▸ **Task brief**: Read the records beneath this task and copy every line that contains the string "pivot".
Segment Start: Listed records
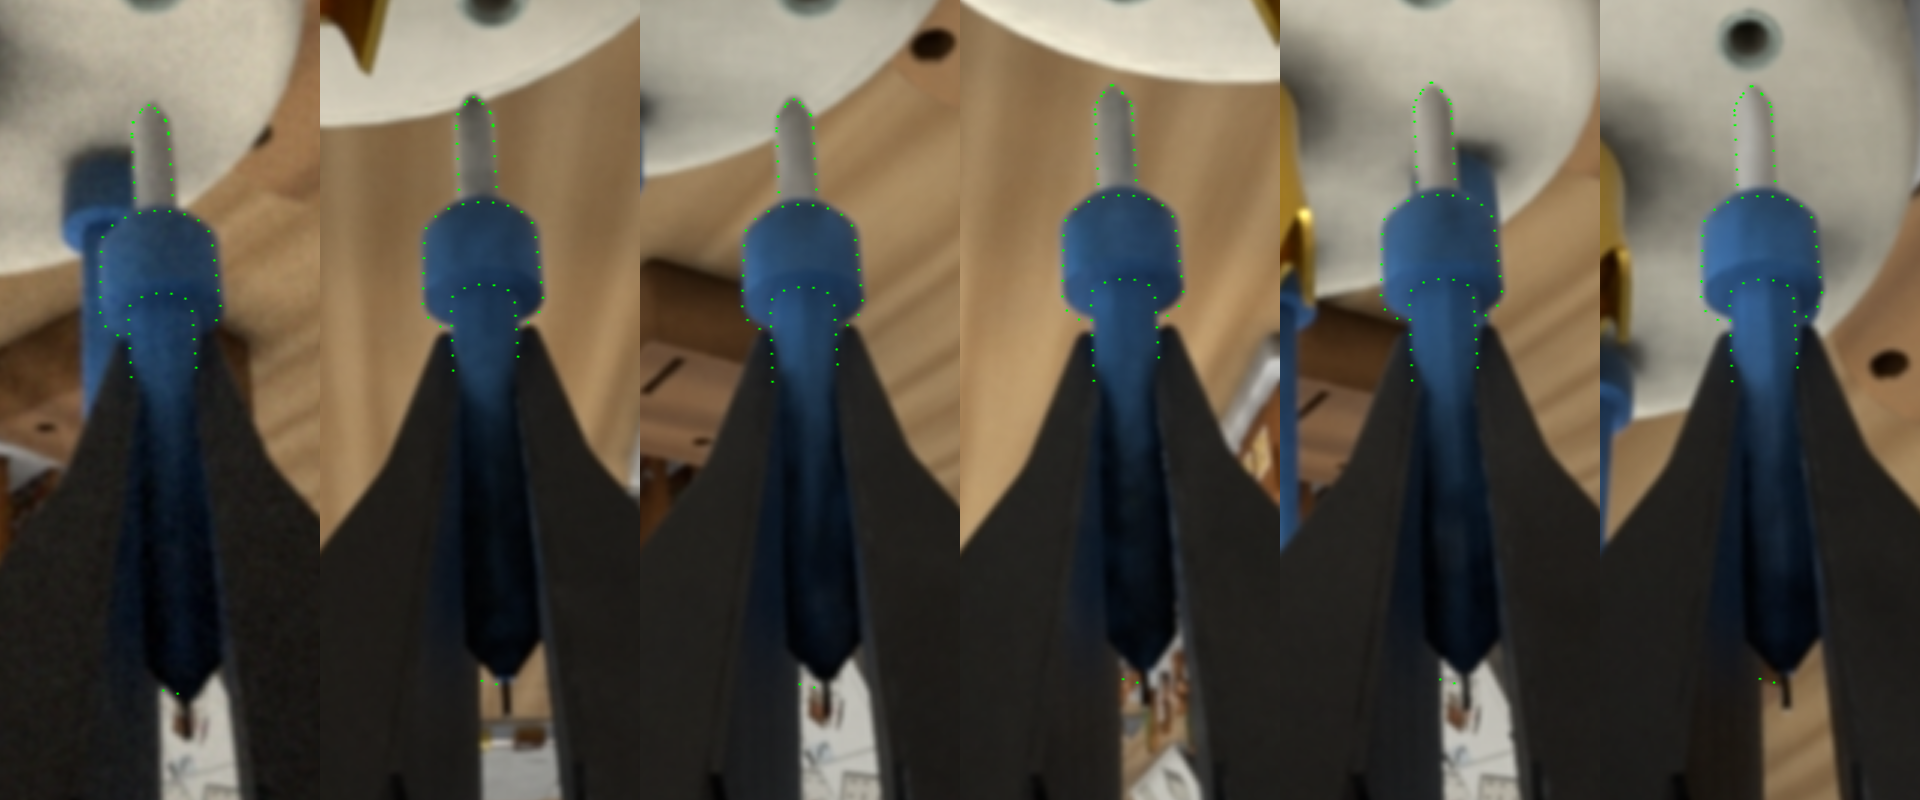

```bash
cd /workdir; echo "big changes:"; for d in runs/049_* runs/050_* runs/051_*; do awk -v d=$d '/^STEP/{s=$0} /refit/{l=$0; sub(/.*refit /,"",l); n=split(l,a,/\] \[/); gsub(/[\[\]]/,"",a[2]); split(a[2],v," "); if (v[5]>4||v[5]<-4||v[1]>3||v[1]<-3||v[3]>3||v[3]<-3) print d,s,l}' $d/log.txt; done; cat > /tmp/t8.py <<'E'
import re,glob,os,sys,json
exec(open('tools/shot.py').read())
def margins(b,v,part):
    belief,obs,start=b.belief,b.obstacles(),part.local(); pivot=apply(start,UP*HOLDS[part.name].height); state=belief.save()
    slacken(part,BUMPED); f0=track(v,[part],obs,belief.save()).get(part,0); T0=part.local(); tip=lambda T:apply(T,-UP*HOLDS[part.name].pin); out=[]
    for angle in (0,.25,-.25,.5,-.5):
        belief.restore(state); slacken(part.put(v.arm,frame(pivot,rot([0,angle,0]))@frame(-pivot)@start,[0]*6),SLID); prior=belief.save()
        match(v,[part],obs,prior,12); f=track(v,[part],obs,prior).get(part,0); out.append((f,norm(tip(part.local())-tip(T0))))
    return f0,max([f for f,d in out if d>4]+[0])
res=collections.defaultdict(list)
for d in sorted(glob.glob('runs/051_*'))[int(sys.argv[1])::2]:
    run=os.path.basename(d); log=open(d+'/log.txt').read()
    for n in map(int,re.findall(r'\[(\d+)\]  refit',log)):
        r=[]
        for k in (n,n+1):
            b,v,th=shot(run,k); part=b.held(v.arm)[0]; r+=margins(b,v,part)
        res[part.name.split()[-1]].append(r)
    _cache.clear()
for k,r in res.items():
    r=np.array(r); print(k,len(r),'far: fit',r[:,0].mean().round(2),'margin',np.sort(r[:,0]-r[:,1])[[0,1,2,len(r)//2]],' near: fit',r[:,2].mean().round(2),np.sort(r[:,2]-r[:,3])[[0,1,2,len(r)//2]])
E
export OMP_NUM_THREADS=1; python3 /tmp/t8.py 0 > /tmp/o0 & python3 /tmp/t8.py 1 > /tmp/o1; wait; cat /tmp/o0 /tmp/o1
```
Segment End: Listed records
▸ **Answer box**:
    belief,obs,start=b.belief,b.obstacles(),part.local(); pivot=apply(start,UP*HOLDS[part.name].height); state=belief.save()
        belief.restore(state); slacken(part.put(v.arm,frame(pivot,rot([0,angle,0]))@frame(-pivot)@start,[0]*6),SLID); prior=belief.save()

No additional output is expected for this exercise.